Я очень боялся, что дядю Колю, как и отца, арестуют жандармы, и мне хотелось его предостеречь.
Однажды вечером пошли в баню. Мы с Юркой, задыхаясь от жары и пара, в два веника, что есть силы хлестали могучие багровые плечи и спину дяди Коли, а через полчаса, лежа на скамейке в пустой парилке, я рассказывал ему о калетинской типографии. Он слушал внимательно, покусывая рыжие усы, то и дело вытирая пот, обильно текущий со лба. Когда я замолчал, он сказал:
— Стало быть, стреляные воробьи? Добро… Будет и вам работенка…
18. Весточка от самого дорогого…
Жизнь нашей семьи в тот год была наполнена заботами о куске хлеба, стоянием в очередях у кичигинской и карасевской лавок, болезнью Подсолнышки и ожиданием писем отца. Эти письма, написанные на бумажных лоскутках, с густыми цензурными вымарками, приходили редко. Но от них появлялась надежда на скорую встречу.

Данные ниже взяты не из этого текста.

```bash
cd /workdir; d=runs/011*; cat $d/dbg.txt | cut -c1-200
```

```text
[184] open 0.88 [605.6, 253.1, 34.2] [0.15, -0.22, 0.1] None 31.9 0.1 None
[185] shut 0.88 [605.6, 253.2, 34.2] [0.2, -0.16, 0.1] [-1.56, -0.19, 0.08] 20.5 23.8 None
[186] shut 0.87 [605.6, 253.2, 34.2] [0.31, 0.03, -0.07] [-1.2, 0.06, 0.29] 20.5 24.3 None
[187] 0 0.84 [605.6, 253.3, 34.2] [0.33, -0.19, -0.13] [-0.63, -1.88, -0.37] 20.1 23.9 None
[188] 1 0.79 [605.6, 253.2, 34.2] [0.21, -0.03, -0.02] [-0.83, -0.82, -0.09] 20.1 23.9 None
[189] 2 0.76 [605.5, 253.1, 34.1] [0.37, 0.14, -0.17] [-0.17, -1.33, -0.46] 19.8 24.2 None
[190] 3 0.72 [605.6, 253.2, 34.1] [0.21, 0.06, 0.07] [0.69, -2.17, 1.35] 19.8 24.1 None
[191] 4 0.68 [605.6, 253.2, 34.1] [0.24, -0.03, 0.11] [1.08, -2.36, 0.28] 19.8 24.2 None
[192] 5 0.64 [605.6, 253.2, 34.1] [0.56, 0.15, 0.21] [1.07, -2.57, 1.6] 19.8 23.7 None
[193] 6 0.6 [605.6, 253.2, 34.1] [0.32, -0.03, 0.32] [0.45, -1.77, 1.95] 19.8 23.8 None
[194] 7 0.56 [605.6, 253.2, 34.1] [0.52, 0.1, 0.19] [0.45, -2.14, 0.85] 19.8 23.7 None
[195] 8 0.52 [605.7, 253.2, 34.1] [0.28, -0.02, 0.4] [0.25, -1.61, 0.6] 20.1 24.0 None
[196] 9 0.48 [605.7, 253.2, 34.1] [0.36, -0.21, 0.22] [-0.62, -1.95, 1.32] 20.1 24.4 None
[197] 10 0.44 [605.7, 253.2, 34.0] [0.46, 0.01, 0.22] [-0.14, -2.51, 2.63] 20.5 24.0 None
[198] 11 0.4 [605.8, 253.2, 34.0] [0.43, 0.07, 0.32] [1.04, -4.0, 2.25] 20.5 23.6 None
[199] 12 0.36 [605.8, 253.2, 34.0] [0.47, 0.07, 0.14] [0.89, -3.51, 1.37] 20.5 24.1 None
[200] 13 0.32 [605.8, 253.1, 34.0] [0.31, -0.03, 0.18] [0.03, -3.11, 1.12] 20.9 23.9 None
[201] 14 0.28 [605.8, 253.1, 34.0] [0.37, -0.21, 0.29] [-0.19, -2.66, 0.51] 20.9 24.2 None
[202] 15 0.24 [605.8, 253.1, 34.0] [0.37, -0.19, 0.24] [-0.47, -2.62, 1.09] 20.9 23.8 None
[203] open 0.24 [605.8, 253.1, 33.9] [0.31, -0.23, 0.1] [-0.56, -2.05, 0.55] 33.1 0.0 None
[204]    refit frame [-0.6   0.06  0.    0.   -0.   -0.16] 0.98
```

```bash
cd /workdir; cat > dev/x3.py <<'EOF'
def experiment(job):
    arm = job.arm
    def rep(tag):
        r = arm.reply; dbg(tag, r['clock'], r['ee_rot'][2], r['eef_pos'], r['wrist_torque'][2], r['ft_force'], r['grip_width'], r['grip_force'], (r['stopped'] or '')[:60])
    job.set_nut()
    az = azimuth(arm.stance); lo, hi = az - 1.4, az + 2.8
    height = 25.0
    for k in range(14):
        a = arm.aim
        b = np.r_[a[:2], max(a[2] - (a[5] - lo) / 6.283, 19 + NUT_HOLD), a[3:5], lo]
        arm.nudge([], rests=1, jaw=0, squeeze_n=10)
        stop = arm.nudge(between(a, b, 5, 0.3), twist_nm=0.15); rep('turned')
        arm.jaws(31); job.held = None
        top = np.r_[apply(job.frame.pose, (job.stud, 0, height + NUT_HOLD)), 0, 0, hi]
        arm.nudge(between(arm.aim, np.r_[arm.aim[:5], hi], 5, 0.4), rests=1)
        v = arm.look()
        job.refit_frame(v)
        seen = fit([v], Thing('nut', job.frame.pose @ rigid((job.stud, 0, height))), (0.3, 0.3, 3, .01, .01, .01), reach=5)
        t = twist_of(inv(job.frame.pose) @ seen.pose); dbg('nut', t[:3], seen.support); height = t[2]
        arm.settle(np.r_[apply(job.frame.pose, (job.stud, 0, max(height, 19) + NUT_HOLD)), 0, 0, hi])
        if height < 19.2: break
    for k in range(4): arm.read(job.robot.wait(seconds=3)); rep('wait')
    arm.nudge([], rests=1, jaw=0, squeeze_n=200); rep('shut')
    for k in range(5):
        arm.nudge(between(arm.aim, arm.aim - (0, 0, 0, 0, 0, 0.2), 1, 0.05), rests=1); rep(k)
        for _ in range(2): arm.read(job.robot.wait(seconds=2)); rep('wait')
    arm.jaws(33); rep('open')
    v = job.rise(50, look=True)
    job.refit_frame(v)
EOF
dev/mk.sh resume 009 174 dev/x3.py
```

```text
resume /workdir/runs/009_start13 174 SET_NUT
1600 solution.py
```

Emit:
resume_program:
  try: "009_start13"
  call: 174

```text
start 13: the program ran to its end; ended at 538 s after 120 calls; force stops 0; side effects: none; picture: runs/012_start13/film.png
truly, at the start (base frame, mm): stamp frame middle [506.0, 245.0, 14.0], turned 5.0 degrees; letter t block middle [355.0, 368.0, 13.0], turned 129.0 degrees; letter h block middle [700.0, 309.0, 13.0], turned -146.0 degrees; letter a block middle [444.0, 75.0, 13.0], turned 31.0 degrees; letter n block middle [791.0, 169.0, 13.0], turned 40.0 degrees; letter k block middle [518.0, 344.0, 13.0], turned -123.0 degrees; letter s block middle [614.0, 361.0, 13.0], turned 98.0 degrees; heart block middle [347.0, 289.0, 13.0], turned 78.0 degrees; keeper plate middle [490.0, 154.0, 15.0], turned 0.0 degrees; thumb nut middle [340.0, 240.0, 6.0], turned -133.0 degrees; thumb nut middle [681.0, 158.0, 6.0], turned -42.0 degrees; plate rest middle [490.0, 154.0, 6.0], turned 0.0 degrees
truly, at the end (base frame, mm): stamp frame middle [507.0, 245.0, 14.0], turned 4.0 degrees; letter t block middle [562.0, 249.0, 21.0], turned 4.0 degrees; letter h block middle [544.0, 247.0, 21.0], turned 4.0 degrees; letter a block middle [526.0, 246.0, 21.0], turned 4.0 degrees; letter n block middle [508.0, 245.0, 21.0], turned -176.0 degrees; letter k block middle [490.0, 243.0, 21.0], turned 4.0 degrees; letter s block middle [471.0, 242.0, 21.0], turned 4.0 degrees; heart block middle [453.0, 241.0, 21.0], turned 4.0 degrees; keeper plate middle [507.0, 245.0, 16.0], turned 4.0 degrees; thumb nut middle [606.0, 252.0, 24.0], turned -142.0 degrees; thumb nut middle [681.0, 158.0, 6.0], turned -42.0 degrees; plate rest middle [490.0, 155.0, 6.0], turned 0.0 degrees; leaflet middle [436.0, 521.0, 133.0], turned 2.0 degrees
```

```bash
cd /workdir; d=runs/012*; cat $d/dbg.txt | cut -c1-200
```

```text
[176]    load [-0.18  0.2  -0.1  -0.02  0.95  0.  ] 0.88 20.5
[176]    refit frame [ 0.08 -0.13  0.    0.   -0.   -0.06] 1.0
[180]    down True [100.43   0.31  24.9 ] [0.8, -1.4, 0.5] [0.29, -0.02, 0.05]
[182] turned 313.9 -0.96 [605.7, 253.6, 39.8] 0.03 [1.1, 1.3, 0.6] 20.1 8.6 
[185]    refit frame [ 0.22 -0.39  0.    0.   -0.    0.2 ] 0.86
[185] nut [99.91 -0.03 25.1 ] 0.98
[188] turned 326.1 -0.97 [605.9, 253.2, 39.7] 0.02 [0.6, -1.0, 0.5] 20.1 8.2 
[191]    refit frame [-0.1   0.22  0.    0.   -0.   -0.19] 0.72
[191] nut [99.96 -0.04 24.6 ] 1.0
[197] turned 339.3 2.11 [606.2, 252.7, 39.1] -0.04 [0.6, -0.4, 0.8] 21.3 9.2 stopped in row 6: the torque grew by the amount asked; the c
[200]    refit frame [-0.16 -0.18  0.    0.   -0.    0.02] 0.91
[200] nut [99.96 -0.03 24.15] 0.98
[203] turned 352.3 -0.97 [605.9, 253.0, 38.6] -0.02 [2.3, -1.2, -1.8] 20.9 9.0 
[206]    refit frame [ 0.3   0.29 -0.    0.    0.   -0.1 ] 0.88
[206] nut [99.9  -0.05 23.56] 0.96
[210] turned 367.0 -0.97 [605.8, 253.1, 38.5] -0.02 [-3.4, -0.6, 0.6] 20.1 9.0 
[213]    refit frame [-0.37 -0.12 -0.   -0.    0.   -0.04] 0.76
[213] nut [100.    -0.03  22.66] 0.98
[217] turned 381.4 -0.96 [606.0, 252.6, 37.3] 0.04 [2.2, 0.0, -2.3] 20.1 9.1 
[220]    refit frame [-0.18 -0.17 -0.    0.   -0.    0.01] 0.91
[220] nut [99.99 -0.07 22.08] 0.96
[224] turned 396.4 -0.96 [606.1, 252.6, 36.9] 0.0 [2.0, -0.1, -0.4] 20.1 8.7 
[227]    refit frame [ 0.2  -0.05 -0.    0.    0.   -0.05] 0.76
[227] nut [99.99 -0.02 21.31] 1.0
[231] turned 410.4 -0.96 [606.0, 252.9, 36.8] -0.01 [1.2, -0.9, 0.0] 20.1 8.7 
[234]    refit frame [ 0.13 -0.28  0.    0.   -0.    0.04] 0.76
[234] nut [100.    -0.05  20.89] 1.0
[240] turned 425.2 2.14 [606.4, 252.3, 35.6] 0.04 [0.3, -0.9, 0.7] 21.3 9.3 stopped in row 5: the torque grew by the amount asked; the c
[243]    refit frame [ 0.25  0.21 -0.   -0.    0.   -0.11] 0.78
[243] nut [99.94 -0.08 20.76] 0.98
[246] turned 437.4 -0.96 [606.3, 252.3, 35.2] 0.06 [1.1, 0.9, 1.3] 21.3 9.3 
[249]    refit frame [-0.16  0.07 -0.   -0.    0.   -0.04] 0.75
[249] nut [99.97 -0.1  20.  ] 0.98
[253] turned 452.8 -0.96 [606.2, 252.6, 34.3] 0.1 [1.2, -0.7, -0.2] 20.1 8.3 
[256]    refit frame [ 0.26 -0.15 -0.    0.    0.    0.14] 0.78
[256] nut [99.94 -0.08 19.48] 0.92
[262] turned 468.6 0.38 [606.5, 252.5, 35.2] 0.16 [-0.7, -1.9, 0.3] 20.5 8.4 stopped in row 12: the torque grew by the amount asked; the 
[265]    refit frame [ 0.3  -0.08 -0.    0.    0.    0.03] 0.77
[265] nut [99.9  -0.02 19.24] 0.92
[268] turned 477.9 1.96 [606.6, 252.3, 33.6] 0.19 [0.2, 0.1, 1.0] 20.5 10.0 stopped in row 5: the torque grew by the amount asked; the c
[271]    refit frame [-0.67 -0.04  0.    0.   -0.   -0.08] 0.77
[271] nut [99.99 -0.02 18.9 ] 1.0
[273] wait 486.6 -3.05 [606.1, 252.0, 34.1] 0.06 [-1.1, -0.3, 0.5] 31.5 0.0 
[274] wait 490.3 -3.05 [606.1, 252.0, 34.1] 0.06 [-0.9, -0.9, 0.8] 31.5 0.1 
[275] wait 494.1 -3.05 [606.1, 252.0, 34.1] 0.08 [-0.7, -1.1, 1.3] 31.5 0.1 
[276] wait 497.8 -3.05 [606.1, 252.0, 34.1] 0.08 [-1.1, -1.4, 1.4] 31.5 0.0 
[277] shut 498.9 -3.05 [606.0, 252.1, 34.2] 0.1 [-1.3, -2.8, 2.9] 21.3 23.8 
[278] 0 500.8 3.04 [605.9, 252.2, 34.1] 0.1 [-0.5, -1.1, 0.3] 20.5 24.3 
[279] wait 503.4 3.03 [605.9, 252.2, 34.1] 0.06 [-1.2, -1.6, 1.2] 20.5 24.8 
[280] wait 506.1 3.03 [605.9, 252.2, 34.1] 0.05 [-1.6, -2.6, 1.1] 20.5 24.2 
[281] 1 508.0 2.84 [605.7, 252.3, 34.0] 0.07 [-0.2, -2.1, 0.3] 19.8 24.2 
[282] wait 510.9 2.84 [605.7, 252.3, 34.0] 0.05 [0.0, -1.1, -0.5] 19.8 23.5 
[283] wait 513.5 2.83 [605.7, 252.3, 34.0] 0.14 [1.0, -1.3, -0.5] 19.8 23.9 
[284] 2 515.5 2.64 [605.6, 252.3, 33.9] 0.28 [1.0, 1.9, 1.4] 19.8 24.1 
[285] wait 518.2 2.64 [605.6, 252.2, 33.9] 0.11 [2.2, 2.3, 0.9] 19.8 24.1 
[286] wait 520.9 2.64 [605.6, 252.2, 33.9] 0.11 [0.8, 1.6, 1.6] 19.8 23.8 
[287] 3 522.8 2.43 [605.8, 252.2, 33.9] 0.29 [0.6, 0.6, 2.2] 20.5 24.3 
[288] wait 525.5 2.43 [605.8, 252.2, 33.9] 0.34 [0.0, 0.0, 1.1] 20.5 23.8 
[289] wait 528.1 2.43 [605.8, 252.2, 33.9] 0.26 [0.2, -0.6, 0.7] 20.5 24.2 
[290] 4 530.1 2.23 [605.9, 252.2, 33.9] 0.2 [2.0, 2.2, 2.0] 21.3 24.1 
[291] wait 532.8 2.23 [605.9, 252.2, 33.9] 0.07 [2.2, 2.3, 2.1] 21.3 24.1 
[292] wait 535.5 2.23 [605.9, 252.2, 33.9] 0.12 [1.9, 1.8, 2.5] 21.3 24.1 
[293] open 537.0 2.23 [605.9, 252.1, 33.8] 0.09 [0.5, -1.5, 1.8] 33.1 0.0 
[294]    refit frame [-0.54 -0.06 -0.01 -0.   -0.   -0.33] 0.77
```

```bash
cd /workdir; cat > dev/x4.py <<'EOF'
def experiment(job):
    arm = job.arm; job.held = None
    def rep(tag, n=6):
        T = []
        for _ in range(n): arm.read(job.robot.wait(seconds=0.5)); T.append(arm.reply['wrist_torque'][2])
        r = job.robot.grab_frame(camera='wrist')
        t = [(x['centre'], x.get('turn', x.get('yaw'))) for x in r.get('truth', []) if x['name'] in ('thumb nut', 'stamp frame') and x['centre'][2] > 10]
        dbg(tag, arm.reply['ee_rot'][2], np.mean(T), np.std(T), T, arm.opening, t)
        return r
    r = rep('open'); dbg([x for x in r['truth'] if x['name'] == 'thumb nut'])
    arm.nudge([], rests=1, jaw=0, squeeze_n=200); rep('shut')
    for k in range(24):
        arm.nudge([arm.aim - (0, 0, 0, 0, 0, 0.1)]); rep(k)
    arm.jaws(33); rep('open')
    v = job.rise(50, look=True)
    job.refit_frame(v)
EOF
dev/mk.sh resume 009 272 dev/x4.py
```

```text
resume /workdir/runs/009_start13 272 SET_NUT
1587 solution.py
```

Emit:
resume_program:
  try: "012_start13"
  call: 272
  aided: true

Только одно письмо пришло не по почте. Его принес чернобородый человек с темными цыганскими глазами, с серым, землистым лицом.
Когда он вошел, мама растапливала печку, малыши играли на кровати Подсолнышки, а Оля сидела у окна и чинила мою рубашку.
Вошедший постоял на пороге, рассматривая нас, глаза у него странно блестели. Мамка оглянулась и, словно желая защитить детей от неприятно пристального взгляда, пошла от печки к порогу.
— Не обессудьте, — сказала она. — Подать нечего.
Но чернобородый легко и ласково отстранил ее сильной рукой и, улыбнувшись, шагнул в комнату.
— Эту знаю, — басом сказал он, глядя на Подсолнышку.